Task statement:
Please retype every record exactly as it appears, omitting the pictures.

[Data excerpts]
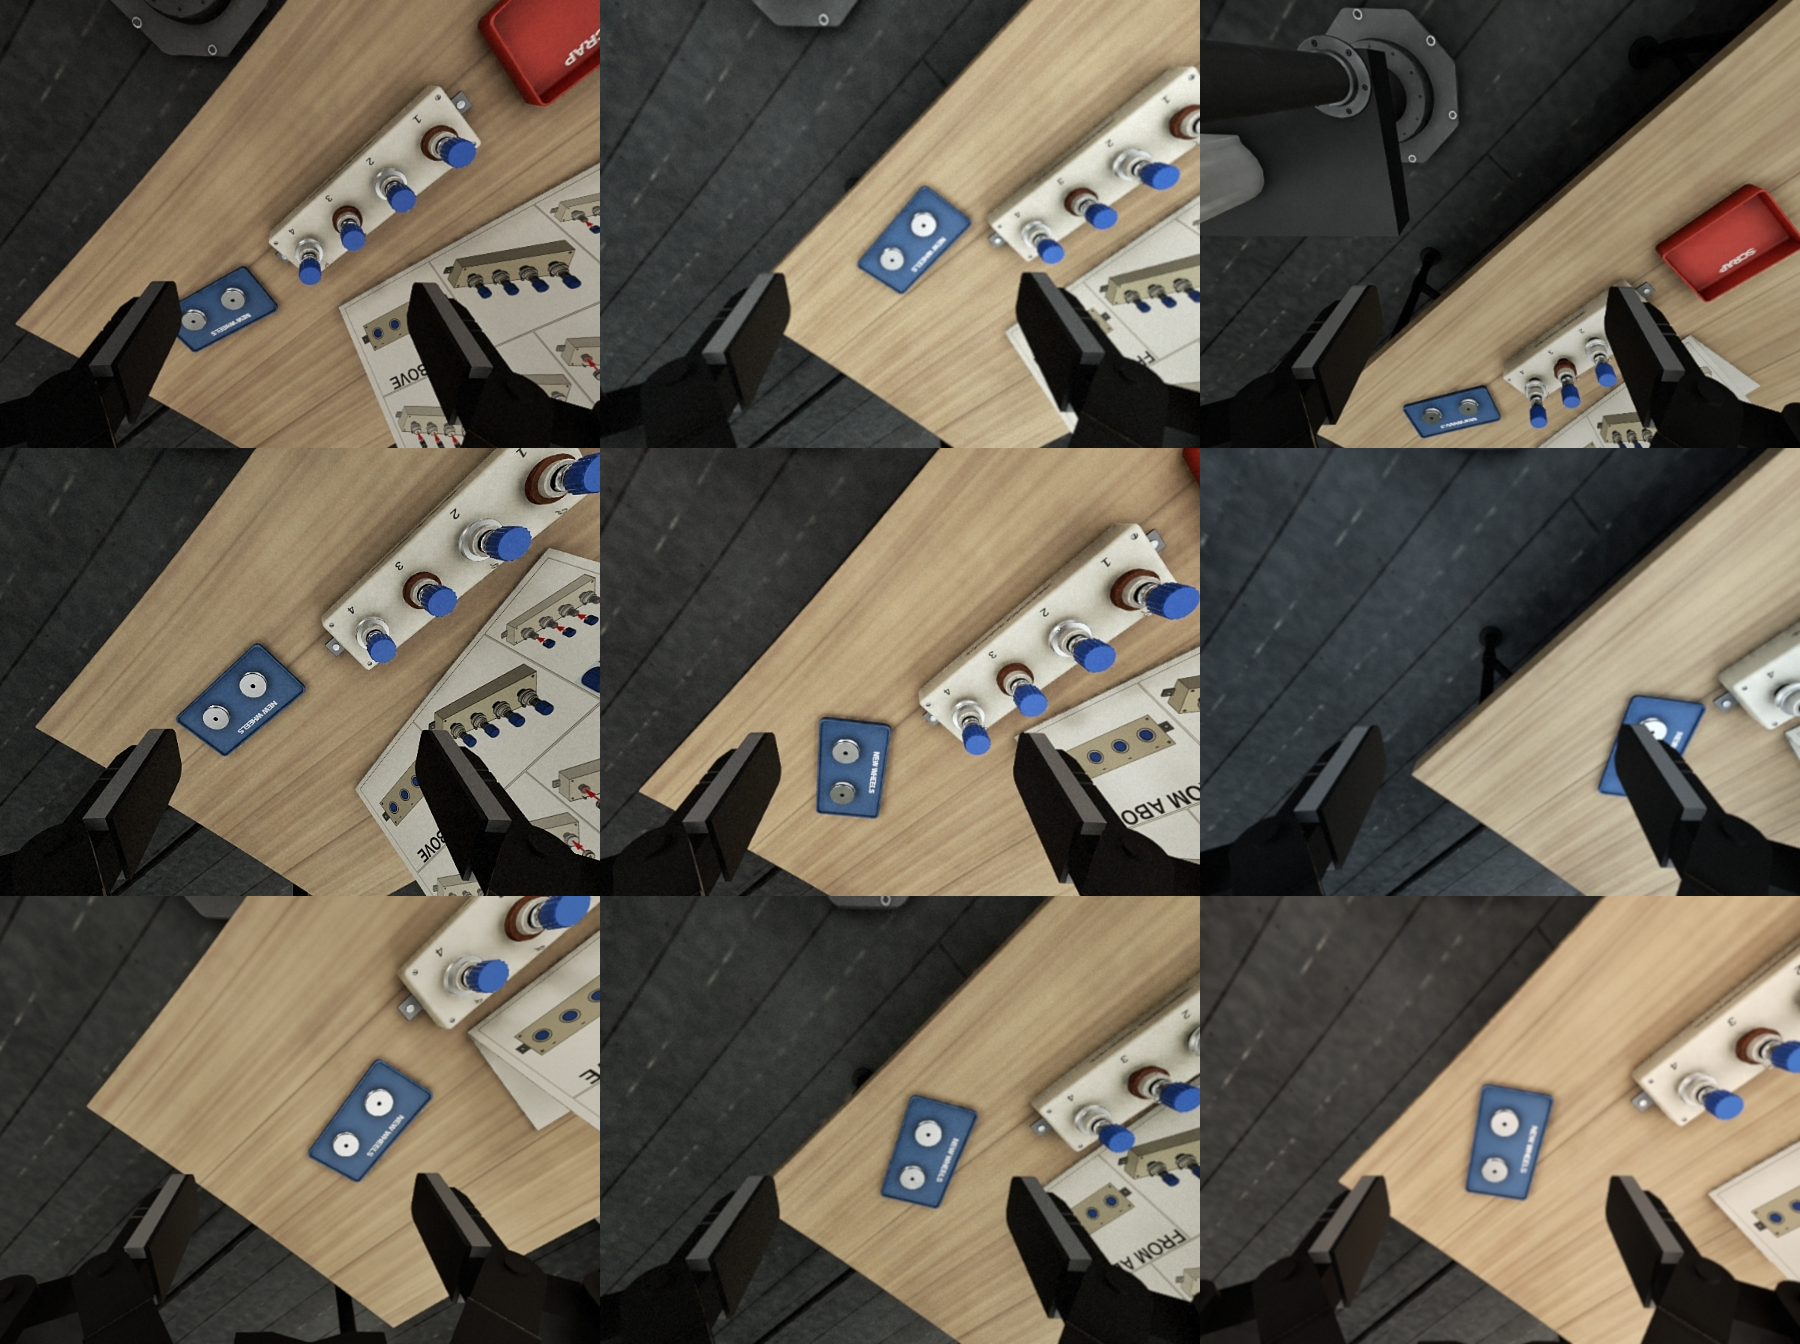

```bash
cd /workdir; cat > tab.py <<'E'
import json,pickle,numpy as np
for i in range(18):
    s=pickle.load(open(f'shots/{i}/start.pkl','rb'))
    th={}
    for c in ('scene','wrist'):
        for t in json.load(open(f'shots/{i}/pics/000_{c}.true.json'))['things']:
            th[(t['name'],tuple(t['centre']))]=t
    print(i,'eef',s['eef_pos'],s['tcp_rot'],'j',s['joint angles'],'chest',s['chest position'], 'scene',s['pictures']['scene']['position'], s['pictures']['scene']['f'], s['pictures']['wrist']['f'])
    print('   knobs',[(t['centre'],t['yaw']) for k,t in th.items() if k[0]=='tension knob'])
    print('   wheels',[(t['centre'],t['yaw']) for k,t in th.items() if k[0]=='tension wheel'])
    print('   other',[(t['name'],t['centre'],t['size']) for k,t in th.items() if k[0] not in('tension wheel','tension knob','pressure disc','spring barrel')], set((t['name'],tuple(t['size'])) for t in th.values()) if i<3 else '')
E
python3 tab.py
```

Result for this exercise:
```bash
cd /workdir; cat > tab.py <<'E'
import json,pickle,numpy as np
for i in range(18):
    s=pickle.load(open(f'shots/{i}/start.pkl','rb'))
    th={}
    for c in ('scene','wrist'):
        for t in json.load(open(f'shots/{i}/pics/000_{c}.true.json'))['things']:
            th[(t['name'],tuple(t['centre']))]=t
    print(i,'eef',s['eef_pos'],s['tcp_rot'],'j',s['joint angles'],'chest',s['chest position'], 'scene',s['pictures']['scene']['position'], s['pictures']['scene']['f'], s['pictures']['wrist']['f'])
    print('   knobs',[(t['centre'],t['yaw']) for k,t in th.items() if k[0]=='tension knob'])
    print('   wheels',[(t['centre'],t['yaw']) for k,t in th.items() if k[0]=='tension wheel'])
    print('   other',[(t['name'],t['centre'],t['size']) for k,t in th.items() if k[0] not in('tension wheel','tension knob','pressure disc','spring barrel')], set((t['name'],tuple(t['size'])) for t in th.values()) if i<3 else '')
E
python3 tab.py
```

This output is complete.